In the recently released third quarter, CSIQ posted sequential revenue growth of 31%, to $ 914 million, bringing revenue back to pre-crown levels – and well exceeding the forecast estimate of 840 to 890. millions of dollars. Gross margins, at 19.5%, were well above the 16% forecast. The 3.2 gigawatts of solar shipping also exceeded expectations. The company expects growth to continue next year and targets 18-20 gigawatts of deliveries in 2021.
Like the other stocks on this list, CSIQ has seen its solid financial performance translate into solid stock market performance. The stock is up 87% year-to-date, nearly doubling in value, with two weeks of trading remaining in the year.
Philip Shen agrees the company is likely to see further gains. The analyst gives CSIQ shares a buy rating and its $ 50 suggests a potential upside of 21%. (To look at Shen’s background, Click here)
“CSIQ is planning its capacity expansion to accommodate both 182mm and 210mm formats, rather than being limited to either standard. The new formats could lead to higher prices and lower costs over time and support the expected margin expansion in the second half of 2021, ”Shen noted.

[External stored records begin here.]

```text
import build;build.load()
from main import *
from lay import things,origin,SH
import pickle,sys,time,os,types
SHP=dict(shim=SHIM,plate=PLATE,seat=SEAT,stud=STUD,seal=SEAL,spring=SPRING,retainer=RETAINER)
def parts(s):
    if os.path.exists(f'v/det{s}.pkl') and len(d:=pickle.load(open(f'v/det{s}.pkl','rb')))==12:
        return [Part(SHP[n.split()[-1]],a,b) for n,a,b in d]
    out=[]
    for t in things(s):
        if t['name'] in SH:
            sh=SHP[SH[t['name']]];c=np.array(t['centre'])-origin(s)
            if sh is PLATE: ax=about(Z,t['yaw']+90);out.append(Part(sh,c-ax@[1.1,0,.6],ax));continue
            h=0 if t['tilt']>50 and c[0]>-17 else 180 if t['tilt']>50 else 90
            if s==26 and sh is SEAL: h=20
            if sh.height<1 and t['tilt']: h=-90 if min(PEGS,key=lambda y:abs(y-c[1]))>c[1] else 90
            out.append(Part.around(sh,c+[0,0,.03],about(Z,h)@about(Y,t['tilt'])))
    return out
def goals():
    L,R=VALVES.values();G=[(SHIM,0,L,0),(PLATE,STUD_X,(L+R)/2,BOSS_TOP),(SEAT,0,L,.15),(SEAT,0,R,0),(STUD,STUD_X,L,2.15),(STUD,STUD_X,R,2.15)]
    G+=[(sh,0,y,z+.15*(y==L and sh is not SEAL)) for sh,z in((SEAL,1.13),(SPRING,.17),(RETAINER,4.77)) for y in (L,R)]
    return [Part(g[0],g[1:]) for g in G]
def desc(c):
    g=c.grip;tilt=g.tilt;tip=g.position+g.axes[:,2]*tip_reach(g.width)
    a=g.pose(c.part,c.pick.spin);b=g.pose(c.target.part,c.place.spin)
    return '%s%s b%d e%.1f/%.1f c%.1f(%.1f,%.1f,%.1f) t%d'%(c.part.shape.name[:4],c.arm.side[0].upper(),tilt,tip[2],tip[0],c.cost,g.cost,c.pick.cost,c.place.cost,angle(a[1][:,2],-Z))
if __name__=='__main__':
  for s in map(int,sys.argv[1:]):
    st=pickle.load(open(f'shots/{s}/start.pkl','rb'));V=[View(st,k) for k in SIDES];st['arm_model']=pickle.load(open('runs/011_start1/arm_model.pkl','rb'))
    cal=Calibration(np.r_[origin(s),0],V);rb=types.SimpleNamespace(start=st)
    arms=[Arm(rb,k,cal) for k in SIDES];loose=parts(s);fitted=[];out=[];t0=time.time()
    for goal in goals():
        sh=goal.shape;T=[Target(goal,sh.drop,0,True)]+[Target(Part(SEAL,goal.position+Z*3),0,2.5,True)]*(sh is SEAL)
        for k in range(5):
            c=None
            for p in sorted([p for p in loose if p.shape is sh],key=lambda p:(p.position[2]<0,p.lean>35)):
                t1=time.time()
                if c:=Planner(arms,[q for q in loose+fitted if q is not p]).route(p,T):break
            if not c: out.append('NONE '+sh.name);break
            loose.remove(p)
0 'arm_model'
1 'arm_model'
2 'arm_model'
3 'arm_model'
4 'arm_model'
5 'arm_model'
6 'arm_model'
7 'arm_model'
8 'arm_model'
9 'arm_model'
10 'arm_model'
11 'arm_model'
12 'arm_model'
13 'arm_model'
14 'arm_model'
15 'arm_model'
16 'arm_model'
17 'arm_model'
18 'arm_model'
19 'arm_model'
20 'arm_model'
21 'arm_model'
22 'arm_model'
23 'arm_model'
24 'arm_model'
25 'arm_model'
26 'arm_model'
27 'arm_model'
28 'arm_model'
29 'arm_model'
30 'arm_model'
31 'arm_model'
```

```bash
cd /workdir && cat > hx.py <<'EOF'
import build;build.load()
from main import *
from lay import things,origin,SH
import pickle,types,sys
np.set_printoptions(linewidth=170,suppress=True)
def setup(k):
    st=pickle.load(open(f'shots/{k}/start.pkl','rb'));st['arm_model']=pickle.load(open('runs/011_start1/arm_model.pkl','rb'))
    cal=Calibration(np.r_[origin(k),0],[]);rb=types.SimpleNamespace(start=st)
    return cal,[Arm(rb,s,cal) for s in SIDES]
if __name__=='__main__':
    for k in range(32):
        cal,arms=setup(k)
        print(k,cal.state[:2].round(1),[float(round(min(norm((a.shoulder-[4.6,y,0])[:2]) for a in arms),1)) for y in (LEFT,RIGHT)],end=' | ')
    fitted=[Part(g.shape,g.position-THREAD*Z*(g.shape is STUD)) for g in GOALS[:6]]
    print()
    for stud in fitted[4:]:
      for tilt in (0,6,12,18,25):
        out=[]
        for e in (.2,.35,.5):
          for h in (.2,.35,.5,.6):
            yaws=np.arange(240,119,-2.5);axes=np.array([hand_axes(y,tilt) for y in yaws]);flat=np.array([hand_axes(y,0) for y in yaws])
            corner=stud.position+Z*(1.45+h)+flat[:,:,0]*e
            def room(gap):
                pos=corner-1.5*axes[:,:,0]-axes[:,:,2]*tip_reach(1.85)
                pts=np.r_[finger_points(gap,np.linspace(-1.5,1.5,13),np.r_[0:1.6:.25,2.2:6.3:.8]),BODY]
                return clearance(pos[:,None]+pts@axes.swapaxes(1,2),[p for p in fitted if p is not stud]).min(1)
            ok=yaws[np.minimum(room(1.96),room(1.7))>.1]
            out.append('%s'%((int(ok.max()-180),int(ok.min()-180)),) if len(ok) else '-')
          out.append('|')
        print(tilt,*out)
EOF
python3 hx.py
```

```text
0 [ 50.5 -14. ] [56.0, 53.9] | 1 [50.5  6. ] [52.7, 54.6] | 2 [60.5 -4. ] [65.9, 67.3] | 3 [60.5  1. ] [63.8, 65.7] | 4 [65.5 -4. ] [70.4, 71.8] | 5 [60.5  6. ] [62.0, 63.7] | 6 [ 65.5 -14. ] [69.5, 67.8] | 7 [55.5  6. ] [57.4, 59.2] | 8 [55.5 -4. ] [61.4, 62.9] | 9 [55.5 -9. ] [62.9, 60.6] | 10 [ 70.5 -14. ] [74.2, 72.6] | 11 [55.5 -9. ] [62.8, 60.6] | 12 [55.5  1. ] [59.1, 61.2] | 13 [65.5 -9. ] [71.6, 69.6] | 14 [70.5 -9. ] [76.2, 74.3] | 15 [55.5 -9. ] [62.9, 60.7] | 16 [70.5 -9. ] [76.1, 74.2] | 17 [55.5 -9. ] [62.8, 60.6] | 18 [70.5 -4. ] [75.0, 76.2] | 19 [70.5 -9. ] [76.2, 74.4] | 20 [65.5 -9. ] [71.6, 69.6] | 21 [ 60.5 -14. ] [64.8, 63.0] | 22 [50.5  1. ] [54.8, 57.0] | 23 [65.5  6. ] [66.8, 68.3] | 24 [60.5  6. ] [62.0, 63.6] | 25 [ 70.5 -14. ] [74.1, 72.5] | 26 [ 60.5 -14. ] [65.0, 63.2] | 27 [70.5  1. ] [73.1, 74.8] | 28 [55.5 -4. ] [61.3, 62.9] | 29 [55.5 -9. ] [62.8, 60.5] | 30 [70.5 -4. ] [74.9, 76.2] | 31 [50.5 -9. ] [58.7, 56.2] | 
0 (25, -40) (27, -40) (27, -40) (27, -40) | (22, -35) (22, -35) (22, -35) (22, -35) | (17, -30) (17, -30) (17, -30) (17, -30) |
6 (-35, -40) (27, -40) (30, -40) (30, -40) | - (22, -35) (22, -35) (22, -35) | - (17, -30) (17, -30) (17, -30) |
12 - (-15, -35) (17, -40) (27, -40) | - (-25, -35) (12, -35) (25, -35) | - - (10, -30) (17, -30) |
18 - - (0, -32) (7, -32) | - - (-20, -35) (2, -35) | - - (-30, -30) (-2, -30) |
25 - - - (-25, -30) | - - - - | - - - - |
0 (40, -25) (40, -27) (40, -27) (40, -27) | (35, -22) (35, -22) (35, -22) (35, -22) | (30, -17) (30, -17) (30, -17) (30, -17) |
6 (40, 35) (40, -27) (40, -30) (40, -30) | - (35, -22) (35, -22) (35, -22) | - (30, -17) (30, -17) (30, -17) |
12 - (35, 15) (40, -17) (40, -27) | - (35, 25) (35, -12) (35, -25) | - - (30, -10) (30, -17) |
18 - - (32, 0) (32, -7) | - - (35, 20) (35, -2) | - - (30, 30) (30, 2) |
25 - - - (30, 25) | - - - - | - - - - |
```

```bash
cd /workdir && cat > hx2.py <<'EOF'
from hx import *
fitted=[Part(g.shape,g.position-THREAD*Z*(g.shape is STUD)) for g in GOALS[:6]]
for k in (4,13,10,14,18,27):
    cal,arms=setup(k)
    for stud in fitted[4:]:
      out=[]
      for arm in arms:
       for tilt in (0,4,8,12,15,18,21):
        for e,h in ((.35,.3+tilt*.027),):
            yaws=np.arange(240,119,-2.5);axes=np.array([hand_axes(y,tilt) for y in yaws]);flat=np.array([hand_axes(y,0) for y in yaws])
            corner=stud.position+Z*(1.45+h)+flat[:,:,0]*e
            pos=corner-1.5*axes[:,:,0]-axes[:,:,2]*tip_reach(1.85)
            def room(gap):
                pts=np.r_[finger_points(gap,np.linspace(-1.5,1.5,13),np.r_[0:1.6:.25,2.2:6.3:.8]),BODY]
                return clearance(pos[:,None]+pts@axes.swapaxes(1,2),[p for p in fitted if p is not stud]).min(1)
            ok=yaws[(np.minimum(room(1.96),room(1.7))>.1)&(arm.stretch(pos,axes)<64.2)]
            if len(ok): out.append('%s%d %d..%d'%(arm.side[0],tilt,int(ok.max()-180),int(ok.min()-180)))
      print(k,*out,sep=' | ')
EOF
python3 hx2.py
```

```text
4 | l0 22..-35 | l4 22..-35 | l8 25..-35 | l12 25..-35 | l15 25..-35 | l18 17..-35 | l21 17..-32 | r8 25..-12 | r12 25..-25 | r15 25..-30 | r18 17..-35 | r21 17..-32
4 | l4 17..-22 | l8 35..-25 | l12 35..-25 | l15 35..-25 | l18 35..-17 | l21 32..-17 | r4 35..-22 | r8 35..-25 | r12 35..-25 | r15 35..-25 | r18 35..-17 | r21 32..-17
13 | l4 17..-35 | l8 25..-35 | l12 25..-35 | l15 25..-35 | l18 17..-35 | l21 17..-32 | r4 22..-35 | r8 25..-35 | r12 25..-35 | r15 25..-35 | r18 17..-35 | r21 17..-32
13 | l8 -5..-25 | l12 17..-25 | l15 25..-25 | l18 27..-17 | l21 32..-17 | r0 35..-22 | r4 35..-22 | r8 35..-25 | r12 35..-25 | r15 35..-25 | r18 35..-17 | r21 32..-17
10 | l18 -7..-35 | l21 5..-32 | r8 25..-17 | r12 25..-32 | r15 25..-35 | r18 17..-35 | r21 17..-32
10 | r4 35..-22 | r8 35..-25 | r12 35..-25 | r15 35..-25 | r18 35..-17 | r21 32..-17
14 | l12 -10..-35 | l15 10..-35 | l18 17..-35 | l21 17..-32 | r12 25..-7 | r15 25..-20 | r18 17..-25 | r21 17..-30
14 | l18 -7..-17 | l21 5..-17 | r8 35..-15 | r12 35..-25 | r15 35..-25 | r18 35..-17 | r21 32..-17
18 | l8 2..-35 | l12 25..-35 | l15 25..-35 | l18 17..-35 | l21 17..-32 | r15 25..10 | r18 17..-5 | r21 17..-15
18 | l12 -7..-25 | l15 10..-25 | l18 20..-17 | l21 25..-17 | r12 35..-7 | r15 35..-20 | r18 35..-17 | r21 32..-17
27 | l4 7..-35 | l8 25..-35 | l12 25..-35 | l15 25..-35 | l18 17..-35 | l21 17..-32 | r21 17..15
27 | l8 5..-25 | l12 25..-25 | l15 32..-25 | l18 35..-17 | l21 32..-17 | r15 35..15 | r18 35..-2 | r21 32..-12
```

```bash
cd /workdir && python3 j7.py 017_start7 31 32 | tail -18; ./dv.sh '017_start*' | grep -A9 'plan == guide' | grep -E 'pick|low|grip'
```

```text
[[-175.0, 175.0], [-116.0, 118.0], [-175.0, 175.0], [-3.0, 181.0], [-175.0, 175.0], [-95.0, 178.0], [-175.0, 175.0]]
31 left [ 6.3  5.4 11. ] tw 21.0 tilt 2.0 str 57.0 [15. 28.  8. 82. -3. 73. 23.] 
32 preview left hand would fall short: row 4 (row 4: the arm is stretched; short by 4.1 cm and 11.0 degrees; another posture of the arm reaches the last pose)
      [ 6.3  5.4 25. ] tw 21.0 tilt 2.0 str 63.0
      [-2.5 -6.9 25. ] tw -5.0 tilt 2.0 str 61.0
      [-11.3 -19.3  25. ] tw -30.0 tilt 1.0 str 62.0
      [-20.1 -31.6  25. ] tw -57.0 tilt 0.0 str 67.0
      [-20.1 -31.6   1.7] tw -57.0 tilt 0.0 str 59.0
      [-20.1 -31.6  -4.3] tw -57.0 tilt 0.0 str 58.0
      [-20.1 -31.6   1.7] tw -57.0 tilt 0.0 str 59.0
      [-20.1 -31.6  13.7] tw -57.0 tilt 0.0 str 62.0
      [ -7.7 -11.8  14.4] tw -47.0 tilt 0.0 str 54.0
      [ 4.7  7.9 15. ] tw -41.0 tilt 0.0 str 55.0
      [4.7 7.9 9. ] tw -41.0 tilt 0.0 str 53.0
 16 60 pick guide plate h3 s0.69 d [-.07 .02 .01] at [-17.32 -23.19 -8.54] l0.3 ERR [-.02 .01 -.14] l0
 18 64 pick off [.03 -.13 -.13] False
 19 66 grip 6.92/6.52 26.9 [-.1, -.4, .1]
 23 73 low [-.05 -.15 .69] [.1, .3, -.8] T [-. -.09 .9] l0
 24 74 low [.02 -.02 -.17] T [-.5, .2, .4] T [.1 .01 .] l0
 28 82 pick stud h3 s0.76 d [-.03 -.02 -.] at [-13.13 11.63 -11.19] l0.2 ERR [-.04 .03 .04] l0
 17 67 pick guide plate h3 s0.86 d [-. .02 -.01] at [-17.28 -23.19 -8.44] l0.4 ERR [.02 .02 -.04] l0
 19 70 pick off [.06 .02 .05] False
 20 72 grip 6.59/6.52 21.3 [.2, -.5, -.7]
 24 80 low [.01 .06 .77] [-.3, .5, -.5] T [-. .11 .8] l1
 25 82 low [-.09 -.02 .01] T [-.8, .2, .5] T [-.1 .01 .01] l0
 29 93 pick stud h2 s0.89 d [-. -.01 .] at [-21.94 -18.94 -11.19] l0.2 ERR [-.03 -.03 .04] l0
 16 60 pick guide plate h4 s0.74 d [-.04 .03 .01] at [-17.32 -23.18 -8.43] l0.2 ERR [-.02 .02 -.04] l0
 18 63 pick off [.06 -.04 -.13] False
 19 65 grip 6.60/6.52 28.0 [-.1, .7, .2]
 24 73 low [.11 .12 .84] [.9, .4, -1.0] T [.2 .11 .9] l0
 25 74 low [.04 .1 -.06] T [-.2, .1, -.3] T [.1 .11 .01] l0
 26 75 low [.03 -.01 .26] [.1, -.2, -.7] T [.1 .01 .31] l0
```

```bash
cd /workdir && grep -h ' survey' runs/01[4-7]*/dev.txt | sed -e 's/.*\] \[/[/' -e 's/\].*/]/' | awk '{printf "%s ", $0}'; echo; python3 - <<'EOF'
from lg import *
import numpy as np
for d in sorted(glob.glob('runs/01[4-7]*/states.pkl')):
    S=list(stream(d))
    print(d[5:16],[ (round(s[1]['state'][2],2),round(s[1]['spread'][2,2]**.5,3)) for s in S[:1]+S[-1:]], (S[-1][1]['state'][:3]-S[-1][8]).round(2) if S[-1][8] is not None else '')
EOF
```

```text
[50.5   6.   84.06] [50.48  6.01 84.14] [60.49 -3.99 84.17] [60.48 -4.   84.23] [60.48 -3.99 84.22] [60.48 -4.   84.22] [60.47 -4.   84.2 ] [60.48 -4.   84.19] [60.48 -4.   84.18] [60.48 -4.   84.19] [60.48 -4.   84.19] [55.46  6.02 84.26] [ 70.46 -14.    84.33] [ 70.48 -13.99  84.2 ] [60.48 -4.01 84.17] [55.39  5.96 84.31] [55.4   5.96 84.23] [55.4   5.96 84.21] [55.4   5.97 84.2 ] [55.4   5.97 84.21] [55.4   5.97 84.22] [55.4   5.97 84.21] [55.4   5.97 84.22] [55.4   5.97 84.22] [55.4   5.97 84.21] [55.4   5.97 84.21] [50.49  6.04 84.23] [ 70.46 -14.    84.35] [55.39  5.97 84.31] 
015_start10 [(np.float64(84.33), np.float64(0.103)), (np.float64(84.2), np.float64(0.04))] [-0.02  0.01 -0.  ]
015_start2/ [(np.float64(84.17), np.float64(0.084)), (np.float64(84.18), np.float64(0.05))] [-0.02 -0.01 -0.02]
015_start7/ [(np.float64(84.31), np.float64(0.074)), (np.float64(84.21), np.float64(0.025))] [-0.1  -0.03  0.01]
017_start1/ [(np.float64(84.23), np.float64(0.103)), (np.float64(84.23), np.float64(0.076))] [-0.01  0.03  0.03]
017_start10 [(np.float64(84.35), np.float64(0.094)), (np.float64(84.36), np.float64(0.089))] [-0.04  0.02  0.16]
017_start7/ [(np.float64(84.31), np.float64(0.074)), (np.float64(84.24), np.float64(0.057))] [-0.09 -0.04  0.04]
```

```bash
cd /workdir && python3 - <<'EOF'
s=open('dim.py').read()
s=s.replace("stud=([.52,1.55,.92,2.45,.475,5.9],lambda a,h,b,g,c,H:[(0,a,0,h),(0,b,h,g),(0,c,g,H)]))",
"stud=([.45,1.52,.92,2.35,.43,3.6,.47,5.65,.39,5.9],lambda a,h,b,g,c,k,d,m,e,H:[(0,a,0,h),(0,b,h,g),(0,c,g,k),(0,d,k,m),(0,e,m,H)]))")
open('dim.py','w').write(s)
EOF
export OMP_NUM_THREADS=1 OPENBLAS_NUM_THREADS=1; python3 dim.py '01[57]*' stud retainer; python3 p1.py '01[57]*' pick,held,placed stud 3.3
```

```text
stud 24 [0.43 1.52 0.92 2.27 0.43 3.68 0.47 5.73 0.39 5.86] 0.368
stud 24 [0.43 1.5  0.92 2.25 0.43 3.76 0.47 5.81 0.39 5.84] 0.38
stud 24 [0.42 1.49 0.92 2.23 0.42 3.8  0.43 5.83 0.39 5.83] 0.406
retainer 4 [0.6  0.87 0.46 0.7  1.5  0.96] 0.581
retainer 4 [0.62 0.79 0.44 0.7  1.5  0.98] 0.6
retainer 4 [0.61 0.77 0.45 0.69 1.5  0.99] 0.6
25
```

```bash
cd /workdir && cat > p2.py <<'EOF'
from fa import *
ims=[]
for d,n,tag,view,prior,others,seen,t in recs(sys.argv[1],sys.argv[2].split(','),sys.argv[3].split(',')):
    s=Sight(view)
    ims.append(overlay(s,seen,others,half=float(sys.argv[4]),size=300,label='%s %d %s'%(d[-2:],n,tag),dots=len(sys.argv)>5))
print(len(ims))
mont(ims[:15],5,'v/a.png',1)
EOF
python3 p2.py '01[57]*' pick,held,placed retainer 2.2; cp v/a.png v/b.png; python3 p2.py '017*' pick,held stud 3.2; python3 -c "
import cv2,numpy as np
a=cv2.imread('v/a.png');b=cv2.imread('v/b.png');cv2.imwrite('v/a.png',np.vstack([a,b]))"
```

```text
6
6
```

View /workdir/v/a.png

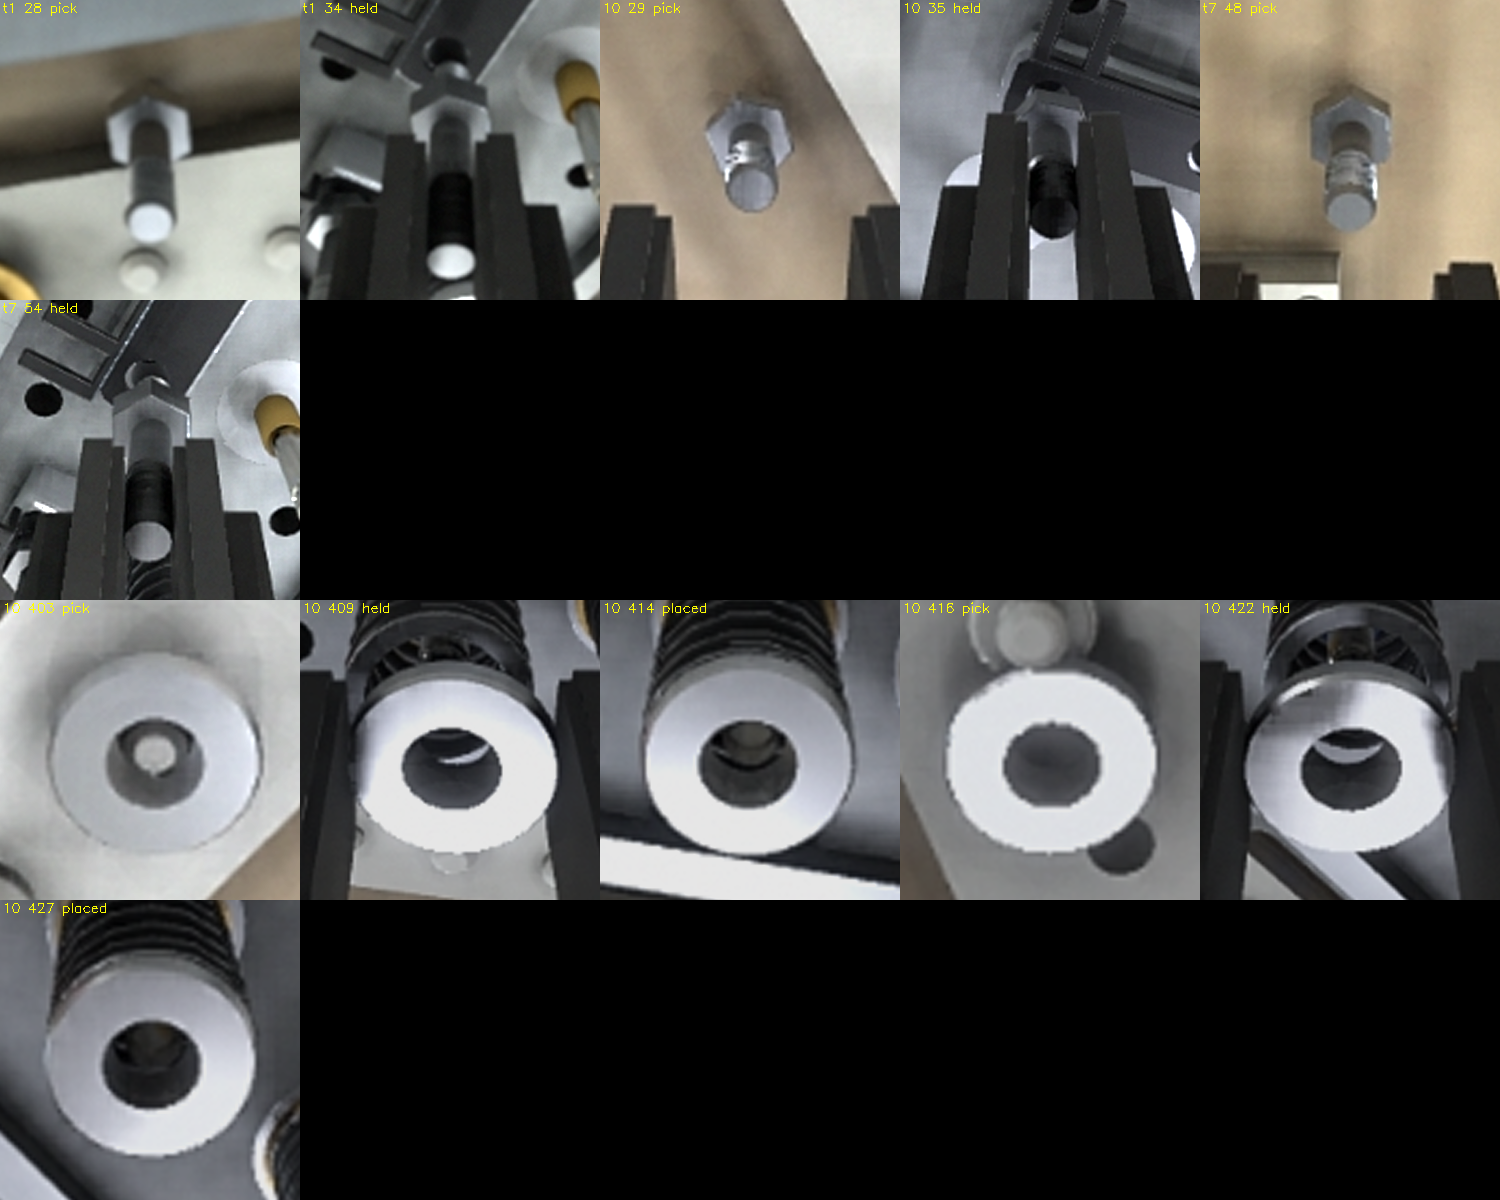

In total, there are 7 notices on file for Canadian Solar, or 5 buys and 2 blocks, making analyst consensus a moderate buy. The stock is trading at $ 41.36 and its average price target of $ 45.71 implies a 10.5% rise. (See the analysis of CSIQ shares on TipRanks)
To find great ideas for solar stocks traded at attractive valuations, visit TipRanks’ Best stocks to buy, a recently launched tool that brings together all the information about TipRanks equity.
Warning: The opinions expressed in this article are solely those of the analysts presented. The content is intended to be used for informational purposes only. It is very important to do your own analysis before making any investment.
The views and opinions expressed herein are the views and opinions of the author and do not necessarily reflect those of Nasdaq, Inc.